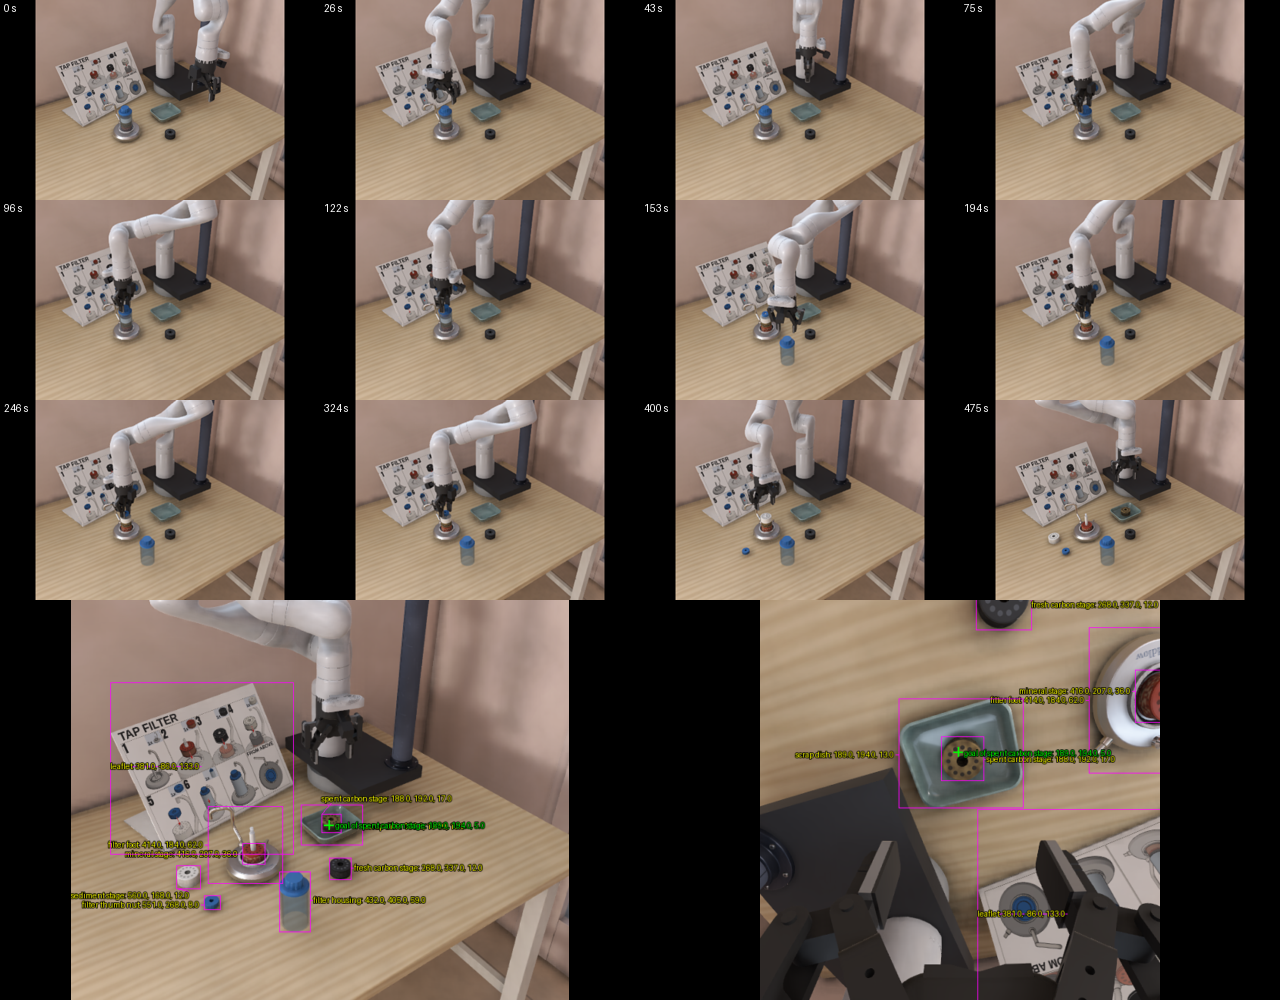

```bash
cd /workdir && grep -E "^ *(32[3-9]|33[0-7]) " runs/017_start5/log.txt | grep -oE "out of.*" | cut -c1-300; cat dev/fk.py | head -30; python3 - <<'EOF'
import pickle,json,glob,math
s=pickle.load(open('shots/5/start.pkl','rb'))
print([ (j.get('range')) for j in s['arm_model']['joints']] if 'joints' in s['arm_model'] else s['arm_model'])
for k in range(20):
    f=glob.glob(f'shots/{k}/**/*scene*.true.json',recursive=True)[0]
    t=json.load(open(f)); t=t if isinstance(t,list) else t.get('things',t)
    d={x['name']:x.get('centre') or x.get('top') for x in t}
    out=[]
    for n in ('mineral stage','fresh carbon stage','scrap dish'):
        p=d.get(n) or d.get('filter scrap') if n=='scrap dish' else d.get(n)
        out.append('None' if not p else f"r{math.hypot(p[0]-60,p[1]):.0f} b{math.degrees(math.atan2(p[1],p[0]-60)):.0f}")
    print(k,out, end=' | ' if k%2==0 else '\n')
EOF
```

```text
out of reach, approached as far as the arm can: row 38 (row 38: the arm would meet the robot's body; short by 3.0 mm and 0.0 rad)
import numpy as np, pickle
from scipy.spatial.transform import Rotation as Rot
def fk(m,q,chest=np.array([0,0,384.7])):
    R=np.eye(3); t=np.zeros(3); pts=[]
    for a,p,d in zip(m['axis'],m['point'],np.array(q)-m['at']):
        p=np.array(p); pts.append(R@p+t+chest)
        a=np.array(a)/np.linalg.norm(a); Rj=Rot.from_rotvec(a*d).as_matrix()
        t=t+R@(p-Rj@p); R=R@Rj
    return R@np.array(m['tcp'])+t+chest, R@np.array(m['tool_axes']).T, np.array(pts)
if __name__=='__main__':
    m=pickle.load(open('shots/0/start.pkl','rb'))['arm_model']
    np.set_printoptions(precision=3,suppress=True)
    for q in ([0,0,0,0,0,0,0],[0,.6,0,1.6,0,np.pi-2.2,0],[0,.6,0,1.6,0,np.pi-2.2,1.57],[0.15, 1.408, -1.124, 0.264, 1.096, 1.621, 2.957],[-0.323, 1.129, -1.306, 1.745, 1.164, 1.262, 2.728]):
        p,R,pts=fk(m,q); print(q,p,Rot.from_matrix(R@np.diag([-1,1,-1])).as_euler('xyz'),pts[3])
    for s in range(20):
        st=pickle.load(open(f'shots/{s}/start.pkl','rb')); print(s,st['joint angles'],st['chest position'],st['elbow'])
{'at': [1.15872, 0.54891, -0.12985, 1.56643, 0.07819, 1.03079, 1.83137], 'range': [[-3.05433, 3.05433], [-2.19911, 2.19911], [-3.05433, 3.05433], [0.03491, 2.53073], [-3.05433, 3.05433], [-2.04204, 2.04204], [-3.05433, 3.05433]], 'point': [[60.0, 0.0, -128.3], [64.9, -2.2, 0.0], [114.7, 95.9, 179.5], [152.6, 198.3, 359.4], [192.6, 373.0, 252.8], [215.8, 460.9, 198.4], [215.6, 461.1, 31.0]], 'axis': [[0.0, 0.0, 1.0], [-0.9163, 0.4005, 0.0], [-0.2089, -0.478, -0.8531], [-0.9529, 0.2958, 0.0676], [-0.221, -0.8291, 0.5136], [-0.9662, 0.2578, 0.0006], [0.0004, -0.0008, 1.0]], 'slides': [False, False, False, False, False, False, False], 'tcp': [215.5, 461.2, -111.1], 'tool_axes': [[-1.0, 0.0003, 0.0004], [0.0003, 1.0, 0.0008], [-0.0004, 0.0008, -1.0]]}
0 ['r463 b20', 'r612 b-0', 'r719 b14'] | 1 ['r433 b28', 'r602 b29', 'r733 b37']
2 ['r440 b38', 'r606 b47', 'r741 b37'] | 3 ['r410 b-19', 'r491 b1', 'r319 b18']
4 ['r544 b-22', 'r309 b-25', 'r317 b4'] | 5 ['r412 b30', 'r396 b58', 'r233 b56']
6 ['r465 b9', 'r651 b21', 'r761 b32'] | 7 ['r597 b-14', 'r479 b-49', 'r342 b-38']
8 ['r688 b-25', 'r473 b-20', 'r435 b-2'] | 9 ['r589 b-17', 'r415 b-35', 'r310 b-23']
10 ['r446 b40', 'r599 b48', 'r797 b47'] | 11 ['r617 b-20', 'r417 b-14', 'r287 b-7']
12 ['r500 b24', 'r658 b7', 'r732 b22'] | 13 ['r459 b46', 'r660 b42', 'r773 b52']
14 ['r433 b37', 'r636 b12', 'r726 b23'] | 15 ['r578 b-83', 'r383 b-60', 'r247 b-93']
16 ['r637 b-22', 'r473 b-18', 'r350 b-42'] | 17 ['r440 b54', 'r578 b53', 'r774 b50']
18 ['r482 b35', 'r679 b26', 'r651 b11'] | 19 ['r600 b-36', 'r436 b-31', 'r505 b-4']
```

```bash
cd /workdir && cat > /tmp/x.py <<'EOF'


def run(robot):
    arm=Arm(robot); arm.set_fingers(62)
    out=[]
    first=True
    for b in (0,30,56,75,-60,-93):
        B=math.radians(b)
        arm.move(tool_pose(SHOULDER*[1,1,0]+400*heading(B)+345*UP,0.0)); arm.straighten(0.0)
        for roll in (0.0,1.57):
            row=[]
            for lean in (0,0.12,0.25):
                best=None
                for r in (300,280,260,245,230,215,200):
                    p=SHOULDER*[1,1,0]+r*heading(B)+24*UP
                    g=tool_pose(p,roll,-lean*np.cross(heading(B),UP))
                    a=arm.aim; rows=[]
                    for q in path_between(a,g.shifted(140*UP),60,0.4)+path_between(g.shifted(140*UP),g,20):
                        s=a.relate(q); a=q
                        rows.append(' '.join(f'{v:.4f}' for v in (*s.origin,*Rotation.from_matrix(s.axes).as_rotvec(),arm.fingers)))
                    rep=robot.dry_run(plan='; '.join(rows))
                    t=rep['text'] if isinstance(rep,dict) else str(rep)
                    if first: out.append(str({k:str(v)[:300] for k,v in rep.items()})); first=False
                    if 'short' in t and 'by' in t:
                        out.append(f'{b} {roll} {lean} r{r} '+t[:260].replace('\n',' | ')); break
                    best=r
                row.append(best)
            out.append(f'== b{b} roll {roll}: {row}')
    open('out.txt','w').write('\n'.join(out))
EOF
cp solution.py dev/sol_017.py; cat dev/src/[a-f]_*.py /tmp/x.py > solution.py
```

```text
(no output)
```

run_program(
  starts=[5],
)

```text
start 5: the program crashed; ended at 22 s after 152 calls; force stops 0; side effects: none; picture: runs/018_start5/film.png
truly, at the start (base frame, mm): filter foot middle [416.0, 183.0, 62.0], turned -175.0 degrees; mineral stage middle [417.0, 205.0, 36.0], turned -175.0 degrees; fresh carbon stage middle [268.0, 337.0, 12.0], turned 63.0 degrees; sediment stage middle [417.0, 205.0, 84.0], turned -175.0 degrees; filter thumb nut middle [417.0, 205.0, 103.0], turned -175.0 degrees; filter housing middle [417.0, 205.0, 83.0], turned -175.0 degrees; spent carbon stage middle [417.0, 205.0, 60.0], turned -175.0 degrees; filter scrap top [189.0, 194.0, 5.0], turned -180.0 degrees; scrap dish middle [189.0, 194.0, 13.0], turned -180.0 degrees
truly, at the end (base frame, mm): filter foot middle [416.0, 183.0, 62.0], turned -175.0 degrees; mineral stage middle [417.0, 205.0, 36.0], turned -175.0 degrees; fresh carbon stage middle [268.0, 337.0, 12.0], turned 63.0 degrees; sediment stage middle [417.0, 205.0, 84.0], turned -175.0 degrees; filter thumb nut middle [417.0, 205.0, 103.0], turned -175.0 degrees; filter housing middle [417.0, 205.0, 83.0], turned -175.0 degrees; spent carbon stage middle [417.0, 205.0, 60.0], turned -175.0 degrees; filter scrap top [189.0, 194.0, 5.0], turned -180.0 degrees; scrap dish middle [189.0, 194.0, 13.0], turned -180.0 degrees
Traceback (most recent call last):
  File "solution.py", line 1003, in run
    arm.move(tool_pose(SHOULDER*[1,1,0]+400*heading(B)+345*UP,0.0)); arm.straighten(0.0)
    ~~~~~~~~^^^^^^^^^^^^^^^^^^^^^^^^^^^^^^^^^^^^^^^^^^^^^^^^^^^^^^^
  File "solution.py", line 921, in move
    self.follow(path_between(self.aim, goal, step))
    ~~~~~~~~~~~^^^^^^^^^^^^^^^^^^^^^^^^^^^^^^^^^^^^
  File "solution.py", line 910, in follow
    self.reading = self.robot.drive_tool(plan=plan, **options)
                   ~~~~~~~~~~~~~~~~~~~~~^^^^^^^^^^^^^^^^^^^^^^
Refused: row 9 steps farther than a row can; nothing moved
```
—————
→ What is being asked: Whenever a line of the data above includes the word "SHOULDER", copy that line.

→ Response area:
        arm.move(tool_pose(SHOULDER*[1,1,0]+400*heading(B)+345*UP,0.0)); arm.straighten(0.0)
                    p=SHOULDER*[1,1,0]+r*heading(B)+24*UP
    arm.move(tool_pose(SHOULDER*[1,1,0]+400*heading(B)+345*UP,0.0)); arm.straighten(0.0)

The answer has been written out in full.